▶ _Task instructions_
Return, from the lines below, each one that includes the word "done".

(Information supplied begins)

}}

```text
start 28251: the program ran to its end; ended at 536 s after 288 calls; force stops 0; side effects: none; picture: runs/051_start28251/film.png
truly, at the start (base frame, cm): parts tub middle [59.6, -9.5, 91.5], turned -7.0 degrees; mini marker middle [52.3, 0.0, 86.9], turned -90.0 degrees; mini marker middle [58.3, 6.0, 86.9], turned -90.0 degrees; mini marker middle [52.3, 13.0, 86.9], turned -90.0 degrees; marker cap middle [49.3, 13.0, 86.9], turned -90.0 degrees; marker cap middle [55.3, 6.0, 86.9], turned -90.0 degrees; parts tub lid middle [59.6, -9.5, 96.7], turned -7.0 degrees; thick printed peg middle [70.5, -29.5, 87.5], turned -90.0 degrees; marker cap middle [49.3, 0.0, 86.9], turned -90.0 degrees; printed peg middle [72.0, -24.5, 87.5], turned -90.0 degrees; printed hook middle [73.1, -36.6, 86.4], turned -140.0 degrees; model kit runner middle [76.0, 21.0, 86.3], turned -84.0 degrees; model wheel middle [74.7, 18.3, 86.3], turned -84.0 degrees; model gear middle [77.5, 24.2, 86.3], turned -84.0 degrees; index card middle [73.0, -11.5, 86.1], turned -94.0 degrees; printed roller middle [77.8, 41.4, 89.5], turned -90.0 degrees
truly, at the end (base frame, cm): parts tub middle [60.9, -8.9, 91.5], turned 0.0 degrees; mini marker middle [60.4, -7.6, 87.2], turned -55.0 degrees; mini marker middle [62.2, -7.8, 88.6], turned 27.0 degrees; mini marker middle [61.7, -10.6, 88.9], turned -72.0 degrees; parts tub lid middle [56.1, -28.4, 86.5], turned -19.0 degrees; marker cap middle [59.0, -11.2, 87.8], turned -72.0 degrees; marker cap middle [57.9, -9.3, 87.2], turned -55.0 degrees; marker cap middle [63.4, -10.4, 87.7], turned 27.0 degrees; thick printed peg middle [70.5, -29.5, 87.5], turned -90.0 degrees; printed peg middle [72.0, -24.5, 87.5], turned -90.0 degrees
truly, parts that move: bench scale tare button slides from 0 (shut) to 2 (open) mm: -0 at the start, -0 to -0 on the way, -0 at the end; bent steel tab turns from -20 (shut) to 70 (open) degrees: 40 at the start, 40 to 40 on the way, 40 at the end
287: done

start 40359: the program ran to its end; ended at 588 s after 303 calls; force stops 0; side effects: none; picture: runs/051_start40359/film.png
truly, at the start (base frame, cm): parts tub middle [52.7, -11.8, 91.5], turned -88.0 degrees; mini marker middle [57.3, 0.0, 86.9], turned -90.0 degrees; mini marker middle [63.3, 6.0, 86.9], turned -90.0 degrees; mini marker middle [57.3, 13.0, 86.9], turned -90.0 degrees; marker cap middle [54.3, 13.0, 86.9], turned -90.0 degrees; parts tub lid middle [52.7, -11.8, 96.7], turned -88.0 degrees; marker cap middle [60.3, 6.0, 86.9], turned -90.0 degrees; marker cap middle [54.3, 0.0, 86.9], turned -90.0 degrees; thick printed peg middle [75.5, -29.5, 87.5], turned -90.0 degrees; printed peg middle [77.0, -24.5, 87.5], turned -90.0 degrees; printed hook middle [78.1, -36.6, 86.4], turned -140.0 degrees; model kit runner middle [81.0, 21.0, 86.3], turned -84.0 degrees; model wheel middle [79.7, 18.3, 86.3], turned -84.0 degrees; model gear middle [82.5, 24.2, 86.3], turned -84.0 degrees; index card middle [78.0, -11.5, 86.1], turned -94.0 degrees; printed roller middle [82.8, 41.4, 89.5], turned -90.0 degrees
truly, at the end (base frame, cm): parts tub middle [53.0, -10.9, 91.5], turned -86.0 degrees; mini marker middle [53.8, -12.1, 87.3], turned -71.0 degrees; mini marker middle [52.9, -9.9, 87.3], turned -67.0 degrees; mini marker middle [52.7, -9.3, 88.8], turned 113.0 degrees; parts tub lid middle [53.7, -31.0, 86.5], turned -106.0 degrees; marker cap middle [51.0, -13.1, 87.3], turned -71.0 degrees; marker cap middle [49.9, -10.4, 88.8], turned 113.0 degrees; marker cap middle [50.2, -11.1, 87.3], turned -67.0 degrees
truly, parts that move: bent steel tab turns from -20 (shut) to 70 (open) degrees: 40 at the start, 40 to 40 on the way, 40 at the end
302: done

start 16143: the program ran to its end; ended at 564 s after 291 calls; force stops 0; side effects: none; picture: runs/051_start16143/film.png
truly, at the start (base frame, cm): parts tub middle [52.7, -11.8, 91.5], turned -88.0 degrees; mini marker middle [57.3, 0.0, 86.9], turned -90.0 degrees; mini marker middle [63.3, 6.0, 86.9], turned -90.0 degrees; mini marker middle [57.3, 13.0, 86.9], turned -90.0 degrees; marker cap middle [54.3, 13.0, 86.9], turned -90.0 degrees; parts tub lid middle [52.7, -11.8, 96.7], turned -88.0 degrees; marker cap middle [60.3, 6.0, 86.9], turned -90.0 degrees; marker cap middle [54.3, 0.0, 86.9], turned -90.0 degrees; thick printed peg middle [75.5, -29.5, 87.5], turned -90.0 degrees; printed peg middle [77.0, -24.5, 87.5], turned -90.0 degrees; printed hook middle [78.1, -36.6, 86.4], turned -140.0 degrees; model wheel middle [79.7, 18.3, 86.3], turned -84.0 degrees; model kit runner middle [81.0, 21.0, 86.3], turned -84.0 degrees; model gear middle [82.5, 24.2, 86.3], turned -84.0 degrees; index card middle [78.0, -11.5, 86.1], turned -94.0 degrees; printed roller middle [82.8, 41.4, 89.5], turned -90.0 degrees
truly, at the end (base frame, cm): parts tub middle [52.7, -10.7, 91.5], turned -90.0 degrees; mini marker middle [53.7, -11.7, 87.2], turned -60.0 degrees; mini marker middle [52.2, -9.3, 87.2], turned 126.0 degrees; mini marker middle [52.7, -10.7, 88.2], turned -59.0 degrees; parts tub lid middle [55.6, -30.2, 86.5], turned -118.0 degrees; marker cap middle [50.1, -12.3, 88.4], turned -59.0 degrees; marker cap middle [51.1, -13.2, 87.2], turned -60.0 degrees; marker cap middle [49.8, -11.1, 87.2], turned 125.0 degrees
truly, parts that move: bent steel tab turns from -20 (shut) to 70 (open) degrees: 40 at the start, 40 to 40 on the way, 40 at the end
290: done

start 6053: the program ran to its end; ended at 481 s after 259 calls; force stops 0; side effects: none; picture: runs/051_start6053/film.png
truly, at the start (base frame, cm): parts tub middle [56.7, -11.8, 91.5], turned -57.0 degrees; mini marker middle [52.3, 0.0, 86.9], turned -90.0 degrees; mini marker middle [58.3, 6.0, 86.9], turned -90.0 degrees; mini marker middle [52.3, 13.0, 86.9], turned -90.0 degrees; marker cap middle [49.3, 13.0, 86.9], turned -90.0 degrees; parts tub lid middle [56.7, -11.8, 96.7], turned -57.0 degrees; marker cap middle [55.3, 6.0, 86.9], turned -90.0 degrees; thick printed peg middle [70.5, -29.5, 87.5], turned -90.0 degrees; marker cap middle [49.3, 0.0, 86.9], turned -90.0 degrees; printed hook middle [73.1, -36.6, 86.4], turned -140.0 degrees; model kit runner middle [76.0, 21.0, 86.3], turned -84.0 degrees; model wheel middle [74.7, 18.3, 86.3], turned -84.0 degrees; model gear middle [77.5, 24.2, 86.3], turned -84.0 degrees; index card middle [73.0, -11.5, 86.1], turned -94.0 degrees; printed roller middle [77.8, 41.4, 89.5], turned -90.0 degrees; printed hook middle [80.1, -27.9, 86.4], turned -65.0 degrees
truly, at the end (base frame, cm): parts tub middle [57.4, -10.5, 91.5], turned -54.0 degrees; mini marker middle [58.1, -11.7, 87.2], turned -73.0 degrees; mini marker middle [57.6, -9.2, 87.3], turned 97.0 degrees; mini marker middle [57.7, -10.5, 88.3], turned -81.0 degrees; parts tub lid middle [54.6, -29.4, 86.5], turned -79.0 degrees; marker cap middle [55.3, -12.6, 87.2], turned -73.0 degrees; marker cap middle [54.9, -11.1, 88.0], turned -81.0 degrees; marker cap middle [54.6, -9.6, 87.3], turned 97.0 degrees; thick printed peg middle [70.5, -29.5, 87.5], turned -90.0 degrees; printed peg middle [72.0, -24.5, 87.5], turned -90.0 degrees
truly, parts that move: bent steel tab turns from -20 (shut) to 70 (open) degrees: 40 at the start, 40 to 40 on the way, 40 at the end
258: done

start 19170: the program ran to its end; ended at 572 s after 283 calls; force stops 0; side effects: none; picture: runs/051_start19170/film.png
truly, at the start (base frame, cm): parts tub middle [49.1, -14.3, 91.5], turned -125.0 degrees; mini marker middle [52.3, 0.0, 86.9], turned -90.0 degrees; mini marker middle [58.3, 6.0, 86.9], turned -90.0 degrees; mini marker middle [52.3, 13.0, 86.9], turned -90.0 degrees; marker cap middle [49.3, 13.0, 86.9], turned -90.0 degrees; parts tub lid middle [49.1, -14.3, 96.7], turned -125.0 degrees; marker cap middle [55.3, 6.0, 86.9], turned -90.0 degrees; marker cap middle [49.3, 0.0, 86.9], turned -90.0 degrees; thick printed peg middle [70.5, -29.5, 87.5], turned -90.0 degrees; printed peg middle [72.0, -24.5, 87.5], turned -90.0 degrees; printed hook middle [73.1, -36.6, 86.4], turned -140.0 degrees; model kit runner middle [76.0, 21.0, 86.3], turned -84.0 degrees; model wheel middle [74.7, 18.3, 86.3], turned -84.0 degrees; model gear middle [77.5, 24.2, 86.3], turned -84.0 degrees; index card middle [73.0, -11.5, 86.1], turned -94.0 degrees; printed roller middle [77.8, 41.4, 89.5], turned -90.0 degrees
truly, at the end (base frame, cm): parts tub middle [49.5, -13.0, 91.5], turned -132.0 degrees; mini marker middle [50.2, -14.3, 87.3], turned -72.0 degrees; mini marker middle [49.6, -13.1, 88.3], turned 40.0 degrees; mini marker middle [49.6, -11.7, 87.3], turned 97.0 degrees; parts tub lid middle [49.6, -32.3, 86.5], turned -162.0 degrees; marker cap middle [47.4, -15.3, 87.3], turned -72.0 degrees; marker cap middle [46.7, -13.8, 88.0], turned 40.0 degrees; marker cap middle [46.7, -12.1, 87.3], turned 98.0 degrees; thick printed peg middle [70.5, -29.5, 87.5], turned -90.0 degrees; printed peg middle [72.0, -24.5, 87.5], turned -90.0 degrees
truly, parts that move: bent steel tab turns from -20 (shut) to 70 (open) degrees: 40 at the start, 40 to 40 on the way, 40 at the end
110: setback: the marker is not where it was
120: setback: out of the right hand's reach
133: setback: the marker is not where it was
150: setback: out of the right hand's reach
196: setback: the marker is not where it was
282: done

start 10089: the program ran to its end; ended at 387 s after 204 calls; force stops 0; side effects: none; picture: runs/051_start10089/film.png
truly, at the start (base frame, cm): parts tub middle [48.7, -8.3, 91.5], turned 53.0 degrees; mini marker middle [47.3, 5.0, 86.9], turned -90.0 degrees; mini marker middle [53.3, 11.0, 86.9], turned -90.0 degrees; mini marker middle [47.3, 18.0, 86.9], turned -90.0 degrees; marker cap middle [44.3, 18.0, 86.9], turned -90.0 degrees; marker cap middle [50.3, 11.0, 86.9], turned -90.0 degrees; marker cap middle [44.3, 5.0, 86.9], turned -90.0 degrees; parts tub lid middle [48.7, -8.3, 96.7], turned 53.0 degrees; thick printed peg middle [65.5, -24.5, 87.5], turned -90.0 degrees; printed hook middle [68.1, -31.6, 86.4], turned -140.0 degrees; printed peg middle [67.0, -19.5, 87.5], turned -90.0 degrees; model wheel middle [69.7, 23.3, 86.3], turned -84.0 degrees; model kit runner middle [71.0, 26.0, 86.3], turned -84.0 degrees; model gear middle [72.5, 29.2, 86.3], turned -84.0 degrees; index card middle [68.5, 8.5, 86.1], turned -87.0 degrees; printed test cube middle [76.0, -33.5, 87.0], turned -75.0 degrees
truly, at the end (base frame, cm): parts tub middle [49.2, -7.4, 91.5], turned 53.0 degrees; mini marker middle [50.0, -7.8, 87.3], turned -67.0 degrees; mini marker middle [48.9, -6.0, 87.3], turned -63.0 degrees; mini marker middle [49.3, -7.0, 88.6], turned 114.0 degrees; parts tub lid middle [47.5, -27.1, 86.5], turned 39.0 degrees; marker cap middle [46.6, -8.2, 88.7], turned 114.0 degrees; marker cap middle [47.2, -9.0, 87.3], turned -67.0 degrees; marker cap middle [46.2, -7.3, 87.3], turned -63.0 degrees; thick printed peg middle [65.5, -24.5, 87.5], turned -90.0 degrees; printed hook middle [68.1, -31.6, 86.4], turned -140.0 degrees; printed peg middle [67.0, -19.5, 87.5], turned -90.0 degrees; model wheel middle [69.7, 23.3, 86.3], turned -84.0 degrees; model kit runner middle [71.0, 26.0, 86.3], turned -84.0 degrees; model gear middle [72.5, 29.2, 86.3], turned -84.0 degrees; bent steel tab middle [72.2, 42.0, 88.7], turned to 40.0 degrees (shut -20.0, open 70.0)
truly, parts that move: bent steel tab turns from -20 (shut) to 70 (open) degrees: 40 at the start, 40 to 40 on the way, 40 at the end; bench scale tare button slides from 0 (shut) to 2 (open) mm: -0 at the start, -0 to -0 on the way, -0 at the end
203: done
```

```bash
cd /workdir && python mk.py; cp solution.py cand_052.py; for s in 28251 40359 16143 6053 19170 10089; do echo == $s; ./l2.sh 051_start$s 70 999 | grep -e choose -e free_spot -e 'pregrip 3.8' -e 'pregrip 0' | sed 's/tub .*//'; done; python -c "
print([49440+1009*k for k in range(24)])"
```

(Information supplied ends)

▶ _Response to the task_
287: done
302: done
290: done
258: done
282: done
203: done
cd /workdir && python mk.py; cp solution.py cand_052.py; for s in 28251 40359 16143 6053 19170 10089; do echo == $s; ./l2.sh 051_start$s 70 999 | grep -e choose -e free_spot -e 'pregrip 3.8' -e 'pregrip 0' | sed 's/tub .*//'; done; python -c "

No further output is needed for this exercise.